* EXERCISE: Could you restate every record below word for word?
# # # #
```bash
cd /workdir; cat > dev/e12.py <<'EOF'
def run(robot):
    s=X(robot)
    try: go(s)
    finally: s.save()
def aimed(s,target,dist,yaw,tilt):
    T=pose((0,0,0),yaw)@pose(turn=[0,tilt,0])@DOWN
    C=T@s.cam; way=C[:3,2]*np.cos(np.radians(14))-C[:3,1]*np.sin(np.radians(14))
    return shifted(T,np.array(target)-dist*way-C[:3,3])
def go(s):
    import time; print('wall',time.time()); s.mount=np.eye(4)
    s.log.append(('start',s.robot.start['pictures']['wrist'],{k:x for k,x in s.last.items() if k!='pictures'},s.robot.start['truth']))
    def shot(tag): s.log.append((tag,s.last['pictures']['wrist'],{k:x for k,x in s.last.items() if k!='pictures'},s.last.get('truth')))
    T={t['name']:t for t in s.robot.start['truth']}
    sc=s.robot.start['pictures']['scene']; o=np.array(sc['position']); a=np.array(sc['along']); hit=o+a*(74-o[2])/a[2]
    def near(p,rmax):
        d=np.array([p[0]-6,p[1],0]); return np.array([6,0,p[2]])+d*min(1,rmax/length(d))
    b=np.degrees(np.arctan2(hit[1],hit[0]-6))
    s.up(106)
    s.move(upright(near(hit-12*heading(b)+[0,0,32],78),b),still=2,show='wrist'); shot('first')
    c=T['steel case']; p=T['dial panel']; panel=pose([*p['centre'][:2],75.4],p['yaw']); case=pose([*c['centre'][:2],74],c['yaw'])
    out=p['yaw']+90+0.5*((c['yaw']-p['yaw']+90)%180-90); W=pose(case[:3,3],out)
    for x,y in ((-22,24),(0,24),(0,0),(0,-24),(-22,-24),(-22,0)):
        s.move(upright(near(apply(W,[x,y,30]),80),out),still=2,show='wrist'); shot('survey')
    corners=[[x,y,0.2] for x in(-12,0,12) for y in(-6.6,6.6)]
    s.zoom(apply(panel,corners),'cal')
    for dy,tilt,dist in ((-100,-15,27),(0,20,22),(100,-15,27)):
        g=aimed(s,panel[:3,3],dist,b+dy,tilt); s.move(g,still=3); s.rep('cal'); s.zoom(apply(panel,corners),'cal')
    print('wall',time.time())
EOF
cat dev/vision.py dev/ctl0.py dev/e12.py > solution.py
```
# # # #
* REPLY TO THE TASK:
```bash
cd /workdir; cat > dev/e12.py <<'EOF'
def run(robot):
    s=X(robot)
    try: go(s)
    finally: s.save()
def aimed(s,target,dist,yaw,tilt):
    T=pose((0,0,0),yaw)@pose(turn=[0,tilt,0])@DOWN
    C=T@s.cam; way=C[:3,2]*np.cos(np.radians(14))-C[:3,1]*np.sin(np.radians(14))
    return shifted(T,np.array(target)-dist*way-C[:3,3])
def go(s):
    import time; print('wall',time.time()); s.mount=np.eye(4)
    s.log.append(('start',s.robot.start['pictures']['wrist'],{k:x for k,x in s.last.items() if k!='pictures'},s.robot.start['truth']))
    def shot(tag): s.log.append((tag,s.last['pictures']['wrist'],{k:x for k,x in s.last.items() if k!='pictures'},s.last.get('truth')))
    T={t['name']:t for t in s.robot.start['truth']}
    sc=s.robot.start['pictures']['scene']; o=np.array(sc['position']); a=np.array(sc['along']); hit=o+a*(74-o[2])/a[2]
    def near(p,rmax):
        d=np.array([p[0]-6,p[1],0]); return np.array([6,0,p[2]])+d*min(1,rmax/length(d))
    b=np.degrees(np.arctan2(hit[1],hit[0]-6))
    s.up(106)
    s.move(upright(near(hit-12*heading(b)+[0,0,32],78),b),still=2,show='wrist'); shot('first')
    c=T['steel case']; p=T['dial panel']; panel=pose([*p['centre'][:2],75.4],p['yaw']); case=pose([*c['centre'][:2],74],c['yaw'])
    out=p['yaw']+90+0.5*((c['yaw']-p['yaw']+90)%180-90); W=pose(case[:3,3],out)
    for x,y in ((-22,24),(0,24),(0,0),(0,-24),(-22,-24),(-22,0)):
        s.move(upright(near(apply(W,[x,y,30]),80),out),still=2,show='wrist'); shot('survey')
    corners=[[x,y,0.2] for x in(-12,0,12) for y in(-6.6,6.6)]
    s.zoom(apply(panel,corners),'cal')
    for dy,tilt,dist in ((-100,-15,27),(0,20,22),(100,-15,27)):
        g=aimed(s,panel[:3,3],dist,b+dy,tilt); s.move(g,still=3); s.rep('cal'); s.zoom(apply(panel,corners),'cal')
    print('wall',time.time())
EOF
cat dev/vision.py dev/ctl0.py dev/e12.py > solution.py
```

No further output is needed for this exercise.